Il a l’air de bien aimer les gens ordinaires, Andrew Sean Greer. Le personnage des Tribulations d’Arthur Mineur (Arthur Less dans le titre original : un nom court qui en dit long), est un écrivain « milieu de liste », comme l’a écrit Le Monde. Il ne connaît plus le succès depuis longtemps et son éditeur vient de refuser son dernier manuscrit. Arrivé à l’orée de sa cinquantaine, il a le sentiment que sa vie est en grande partie ratée.
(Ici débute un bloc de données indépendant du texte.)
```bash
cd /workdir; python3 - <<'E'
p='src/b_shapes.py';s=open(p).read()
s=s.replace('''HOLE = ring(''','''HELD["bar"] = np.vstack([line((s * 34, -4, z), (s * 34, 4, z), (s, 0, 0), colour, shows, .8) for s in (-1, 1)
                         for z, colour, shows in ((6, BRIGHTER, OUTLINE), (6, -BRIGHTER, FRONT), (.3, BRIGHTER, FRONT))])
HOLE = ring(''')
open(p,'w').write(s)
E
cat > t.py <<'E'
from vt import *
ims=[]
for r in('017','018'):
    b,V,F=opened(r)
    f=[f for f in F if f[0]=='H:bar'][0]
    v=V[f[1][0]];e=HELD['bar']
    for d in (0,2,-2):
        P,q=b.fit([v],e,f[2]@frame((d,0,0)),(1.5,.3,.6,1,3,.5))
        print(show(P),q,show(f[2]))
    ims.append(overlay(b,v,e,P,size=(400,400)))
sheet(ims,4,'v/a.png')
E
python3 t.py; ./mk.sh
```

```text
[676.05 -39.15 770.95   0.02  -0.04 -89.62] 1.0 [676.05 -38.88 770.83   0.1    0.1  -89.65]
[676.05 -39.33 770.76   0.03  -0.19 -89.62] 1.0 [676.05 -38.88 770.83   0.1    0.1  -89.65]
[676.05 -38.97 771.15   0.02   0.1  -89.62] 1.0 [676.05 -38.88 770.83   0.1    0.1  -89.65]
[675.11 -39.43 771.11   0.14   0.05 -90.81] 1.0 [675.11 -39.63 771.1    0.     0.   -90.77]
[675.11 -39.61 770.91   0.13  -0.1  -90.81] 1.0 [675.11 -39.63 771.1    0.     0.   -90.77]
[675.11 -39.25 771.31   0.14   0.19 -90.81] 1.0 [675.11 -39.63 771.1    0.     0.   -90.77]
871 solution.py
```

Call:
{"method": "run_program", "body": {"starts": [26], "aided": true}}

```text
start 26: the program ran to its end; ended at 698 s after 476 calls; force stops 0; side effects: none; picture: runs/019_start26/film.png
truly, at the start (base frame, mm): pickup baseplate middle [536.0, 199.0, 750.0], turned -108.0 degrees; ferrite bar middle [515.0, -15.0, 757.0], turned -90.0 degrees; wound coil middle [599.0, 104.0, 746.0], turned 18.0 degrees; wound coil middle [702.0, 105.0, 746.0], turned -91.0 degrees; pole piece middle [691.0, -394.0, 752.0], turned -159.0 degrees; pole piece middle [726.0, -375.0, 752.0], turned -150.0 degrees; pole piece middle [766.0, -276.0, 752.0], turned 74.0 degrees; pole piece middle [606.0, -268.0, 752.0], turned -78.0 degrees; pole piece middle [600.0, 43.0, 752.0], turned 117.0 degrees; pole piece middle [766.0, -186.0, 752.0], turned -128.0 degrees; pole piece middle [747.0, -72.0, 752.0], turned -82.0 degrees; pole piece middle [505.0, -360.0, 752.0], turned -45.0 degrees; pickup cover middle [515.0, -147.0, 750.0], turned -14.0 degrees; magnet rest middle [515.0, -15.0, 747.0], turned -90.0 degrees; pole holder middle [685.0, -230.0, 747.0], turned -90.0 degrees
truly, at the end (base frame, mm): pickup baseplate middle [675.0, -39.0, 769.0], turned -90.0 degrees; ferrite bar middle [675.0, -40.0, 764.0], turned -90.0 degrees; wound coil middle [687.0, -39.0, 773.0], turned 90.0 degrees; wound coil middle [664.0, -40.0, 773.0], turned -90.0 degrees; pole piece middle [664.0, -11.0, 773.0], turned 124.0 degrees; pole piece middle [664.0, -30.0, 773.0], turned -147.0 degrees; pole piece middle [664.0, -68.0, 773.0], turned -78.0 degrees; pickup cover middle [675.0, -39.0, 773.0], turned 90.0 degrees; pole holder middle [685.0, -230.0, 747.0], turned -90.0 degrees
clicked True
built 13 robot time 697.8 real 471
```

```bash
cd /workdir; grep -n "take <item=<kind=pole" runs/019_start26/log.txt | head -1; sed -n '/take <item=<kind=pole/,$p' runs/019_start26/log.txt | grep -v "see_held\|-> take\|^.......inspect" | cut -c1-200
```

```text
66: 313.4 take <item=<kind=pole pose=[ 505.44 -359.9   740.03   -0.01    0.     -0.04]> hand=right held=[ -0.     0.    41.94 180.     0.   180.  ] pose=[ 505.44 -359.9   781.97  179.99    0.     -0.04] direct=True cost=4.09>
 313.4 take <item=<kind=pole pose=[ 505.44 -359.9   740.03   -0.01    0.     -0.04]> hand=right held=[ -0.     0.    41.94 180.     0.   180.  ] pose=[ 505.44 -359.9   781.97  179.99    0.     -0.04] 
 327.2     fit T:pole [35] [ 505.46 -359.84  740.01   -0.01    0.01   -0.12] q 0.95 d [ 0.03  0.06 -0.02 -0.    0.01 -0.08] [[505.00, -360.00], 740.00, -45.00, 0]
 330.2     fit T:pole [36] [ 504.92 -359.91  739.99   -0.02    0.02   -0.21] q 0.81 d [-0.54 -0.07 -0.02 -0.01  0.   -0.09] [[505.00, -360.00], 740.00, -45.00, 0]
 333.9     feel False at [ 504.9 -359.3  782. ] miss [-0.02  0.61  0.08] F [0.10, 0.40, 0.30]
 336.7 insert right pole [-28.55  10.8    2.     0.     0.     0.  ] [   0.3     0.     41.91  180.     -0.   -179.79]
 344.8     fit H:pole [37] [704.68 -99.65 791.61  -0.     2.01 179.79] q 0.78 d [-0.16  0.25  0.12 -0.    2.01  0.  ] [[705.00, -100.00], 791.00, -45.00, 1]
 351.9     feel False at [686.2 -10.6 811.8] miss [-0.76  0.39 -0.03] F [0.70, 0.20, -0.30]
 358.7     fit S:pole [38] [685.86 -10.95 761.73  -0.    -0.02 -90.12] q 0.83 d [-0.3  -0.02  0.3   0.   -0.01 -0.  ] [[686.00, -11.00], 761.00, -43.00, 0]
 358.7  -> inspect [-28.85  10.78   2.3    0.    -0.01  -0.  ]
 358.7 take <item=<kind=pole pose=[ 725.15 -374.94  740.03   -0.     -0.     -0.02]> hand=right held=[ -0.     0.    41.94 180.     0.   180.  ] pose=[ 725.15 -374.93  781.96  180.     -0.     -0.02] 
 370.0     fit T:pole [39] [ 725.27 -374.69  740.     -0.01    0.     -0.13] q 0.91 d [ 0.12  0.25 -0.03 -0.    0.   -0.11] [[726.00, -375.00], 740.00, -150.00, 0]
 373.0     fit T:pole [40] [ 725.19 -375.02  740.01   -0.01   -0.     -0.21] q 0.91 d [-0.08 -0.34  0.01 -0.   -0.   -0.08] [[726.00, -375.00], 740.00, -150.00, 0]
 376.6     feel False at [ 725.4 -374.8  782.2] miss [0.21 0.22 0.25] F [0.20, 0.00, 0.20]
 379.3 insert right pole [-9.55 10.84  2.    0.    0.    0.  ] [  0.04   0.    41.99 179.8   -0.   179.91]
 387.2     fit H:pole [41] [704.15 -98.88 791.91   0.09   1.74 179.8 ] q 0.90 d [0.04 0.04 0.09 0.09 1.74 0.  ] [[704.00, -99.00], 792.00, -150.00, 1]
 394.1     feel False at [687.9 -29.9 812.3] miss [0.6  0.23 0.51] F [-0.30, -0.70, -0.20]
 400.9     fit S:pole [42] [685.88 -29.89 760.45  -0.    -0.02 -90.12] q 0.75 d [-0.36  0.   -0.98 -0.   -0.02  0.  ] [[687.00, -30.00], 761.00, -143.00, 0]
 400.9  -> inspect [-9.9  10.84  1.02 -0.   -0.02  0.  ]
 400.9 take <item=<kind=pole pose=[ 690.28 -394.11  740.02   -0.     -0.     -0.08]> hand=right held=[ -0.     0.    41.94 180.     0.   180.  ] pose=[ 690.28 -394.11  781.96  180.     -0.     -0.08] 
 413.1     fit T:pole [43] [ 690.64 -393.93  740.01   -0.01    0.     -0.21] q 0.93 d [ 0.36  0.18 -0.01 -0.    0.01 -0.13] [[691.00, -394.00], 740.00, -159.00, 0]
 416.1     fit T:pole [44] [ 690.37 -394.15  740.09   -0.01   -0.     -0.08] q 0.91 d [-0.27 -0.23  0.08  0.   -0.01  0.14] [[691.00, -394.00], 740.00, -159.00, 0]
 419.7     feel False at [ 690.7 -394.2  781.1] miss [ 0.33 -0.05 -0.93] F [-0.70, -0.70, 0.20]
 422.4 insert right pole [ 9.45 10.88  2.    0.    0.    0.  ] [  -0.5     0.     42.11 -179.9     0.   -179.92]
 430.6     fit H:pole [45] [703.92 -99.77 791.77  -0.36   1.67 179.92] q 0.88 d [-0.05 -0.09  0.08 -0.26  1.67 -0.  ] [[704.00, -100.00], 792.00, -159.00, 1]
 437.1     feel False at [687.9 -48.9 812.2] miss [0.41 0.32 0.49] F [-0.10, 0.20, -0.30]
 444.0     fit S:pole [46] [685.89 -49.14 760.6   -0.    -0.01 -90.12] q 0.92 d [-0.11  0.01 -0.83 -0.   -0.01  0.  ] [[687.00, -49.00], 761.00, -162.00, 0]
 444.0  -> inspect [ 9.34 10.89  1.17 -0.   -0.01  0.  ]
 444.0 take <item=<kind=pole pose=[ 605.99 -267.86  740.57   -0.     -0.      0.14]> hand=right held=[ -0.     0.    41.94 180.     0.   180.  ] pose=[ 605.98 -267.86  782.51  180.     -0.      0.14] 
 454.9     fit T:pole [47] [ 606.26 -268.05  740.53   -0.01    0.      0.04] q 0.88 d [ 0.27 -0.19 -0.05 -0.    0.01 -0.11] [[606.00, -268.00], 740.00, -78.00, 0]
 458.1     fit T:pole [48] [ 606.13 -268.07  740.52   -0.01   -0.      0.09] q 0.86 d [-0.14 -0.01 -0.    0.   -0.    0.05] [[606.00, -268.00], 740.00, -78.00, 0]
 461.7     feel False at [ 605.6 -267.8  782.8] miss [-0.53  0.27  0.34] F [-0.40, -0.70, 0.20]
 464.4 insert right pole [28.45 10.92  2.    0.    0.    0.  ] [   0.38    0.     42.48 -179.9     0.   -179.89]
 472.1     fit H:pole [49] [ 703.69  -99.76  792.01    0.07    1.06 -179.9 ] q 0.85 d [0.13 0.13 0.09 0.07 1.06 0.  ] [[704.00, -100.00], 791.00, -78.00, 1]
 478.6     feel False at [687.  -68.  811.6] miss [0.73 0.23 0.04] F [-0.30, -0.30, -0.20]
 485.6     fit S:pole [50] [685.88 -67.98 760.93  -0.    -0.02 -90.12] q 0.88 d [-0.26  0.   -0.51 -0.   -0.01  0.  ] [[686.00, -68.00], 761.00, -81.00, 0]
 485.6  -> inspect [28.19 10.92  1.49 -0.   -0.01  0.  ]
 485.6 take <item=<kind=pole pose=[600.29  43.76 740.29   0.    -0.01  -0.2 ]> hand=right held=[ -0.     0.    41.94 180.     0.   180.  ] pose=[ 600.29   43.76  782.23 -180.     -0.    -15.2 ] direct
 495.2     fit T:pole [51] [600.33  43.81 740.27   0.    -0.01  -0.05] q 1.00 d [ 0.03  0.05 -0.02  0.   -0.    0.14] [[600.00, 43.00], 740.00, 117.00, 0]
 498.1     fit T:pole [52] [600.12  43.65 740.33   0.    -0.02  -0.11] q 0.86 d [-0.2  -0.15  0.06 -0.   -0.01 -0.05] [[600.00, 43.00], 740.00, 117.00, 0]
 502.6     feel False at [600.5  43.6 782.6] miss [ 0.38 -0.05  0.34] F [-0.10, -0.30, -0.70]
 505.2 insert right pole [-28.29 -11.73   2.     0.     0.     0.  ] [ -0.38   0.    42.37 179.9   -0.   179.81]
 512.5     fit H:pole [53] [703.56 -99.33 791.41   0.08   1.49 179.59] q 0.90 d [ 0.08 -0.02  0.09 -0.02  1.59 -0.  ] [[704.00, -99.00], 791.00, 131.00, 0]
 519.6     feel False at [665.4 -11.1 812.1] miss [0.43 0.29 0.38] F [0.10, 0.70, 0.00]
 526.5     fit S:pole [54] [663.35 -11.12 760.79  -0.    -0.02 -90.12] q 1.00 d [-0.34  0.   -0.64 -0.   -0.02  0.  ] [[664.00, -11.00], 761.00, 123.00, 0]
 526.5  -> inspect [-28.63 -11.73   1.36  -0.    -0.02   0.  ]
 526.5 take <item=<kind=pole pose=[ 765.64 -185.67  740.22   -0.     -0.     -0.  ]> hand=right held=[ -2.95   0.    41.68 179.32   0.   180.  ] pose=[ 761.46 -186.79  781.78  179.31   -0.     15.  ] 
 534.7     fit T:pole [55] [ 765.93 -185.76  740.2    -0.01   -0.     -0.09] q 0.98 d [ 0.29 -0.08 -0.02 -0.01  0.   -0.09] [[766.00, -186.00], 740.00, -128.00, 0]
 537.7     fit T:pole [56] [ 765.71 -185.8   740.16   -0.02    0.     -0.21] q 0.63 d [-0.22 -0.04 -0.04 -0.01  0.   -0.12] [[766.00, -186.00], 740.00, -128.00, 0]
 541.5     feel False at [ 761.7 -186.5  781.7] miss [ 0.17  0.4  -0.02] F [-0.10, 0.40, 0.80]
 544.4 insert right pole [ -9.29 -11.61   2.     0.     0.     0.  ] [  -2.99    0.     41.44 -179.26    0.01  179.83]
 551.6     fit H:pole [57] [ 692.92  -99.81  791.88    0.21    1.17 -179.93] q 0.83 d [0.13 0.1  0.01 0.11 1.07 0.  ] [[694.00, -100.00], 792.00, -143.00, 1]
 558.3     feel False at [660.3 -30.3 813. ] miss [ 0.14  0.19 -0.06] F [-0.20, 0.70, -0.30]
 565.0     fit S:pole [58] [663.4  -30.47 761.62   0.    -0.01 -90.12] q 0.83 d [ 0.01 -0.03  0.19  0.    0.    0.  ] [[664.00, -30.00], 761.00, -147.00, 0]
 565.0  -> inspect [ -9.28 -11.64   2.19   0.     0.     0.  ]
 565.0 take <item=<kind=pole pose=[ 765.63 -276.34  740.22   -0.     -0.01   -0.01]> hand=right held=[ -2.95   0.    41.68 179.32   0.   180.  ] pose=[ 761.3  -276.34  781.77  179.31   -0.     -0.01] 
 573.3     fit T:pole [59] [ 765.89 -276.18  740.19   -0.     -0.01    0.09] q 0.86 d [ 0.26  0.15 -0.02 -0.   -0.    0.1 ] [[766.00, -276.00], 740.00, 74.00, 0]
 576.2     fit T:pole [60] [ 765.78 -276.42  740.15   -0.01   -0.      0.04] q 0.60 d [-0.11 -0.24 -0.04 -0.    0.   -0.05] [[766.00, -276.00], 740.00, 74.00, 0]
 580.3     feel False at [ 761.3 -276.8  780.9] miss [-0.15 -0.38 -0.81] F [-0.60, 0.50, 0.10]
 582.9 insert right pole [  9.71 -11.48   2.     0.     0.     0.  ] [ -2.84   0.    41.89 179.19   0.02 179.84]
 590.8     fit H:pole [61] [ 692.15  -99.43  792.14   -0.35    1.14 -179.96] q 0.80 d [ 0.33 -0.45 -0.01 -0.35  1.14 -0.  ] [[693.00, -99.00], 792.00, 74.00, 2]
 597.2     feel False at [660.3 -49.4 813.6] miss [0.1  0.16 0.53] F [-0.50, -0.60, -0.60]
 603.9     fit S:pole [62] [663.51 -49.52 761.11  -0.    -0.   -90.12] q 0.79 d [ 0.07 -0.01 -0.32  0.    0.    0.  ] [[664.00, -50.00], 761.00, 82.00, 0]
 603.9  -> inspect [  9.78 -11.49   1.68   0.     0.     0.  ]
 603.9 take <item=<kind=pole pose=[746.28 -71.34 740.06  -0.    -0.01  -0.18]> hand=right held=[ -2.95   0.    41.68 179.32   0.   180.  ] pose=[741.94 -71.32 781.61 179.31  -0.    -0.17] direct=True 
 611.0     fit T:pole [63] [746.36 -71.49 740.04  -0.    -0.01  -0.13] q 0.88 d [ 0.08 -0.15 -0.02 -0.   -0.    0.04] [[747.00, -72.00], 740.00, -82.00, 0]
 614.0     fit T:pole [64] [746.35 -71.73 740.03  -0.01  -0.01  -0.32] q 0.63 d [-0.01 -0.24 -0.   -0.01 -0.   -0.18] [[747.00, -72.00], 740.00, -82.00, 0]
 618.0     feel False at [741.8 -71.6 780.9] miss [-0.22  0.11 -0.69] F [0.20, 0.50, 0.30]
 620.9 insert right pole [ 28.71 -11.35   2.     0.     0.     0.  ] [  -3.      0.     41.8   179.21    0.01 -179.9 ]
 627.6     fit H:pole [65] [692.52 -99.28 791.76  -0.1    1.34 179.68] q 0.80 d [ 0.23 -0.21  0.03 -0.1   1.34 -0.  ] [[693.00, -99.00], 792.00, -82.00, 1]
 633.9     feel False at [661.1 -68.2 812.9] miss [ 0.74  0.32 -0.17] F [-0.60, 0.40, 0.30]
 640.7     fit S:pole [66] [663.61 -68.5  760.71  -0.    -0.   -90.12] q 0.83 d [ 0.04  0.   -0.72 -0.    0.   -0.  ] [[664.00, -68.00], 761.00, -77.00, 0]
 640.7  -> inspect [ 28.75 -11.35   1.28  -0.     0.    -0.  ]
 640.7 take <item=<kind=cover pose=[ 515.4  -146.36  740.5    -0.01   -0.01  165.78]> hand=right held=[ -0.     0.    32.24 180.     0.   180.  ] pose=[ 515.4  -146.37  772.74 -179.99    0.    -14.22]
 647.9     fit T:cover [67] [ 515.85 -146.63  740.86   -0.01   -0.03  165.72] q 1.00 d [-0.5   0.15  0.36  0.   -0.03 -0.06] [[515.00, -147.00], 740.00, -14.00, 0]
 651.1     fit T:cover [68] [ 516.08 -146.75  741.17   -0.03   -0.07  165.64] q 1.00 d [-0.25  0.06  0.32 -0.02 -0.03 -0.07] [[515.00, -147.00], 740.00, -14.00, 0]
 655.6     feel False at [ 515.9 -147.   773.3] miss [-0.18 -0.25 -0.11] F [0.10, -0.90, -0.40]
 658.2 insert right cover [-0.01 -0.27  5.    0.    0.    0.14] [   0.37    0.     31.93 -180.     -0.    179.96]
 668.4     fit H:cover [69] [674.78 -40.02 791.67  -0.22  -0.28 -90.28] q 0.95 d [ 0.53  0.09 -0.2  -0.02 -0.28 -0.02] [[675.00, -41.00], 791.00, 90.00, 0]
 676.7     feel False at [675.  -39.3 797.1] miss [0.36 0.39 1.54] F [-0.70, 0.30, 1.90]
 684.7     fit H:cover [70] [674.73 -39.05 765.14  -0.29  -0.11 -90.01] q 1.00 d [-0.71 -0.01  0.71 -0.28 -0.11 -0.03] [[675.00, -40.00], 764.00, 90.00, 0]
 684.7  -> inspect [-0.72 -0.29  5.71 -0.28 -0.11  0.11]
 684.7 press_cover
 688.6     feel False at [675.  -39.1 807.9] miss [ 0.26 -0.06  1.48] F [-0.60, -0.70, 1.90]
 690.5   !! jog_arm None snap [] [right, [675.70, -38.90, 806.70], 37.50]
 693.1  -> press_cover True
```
Déjà, la cinquantaine en question lui déplaît souverainement, au point qu’il aura une conversation téléphonique assez désopilante avec son éditrice allemande, lui faisant part d’un « très gros problème » : la quatrième de couverture dit qu’il a cinquante ans, or il ne les a pas encore, son anniversaire n’est que dans quelques semaines…

Frôlant parfois le ridicule, Arthur Mineur est néanmoins attachant par son côté candide et maladroit. Pourtant, comme le dit un personnage, « c’est un peu difficile de ressentir de l’empathie pour un type comme ça », un homme blanc plus si jeune que ça, un auteur en demi-teinte qui trimbale ses chagrins existentiels et ses amertumes d’Américain en quête de gloire et d’amour.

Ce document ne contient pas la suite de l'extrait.